Уилл Адамс - Тайна исхода
— Отсутствие свидетельства не является свидетельством отсутствия, — заметил Стаффорд.
— Как раз является, — возразила Фатима. — Именно этим оно и является. Заметьте, не доказательством отсутствия, а именно свидетельством. Если бы иудеи провели там сколько-нибудь значительное время, то следы должны были остаться. Отсутствие следов означает отсутствие иудеев. Оспаривать это бессмысленно. А свидетельства, которые мы действительно находим, вступают в противоречие с Библией. Вы упомянули Иерихон, разрушенный трубами израильских воинов. Но если вы правы, то должны были сохраниться следы разрушений примерно 1300 года до нашей эры. Но археологические данные однозначно свидетельствуют, что в это время Иерихон даже не был заселен! Его разрушили в шестнадцатом веке до нашей эры и забросили до десятого.
— Да, но…
— Ранняя Библия — это вымысел, мистер Стаффорд.
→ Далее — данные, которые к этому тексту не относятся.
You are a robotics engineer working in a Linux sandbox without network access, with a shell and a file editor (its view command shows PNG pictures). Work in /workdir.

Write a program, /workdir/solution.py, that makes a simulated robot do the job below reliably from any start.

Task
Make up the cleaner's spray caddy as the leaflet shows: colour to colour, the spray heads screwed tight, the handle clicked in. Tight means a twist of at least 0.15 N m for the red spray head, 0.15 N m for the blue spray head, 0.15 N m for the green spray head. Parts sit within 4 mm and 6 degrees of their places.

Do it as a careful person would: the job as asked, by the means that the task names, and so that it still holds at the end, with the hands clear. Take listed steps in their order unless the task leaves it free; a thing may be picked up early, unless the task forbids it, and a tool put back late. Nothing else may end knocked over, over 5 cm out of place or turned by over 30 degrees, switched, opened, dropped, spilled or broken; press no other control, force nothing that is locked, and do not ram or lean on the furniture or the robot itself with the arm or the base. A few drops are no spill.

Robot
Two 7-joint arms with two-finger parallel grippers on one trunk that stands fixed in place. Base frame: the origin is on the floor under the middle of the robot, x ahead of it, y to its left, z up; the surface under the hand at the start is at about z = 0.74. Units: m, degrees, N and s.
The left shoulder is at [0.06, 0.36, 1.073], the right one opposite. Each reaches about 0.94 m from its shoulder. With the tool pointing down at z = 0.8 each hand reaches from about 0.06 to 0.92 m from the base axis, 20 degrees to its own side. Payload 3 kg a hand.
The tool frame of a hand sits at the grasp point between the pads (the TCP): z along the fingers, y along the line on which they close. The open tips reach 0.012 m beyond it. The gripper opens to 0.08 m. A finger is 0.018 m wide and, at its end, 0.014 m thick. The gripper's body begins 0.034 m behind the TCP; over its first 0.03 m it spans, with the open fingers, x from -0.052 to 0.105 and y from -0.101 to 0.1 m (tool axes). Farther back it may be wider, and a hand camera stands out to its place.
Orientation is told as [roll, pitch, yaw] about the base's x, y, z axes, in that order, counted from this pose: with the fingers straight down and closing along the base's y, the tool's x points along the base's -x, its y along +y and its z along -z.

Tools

Она была написана после Вавилонского плена,[51] около пятисотого года до нашей эры, когда прошло более восьмисот лет после смерти Эхнатона.
— На основании источников, уходящих в далекое прошлое.
— С чего вы взяли? Вы располагаете этими источниками? Или просто допускаете их существование? А если бы они существовали, то как объяснить многочисленные анахронизмы? Верблюды в Египте почти за тысячу лет до их фактического появления? Города Пер-Рамзес и Саис, которые были основаны спустя столетия после Эхнатона? Границы царств, не существовавших в тринадцатом веке до нашей эры, но почти точно совпадающих с картами седьмого и шестого веков?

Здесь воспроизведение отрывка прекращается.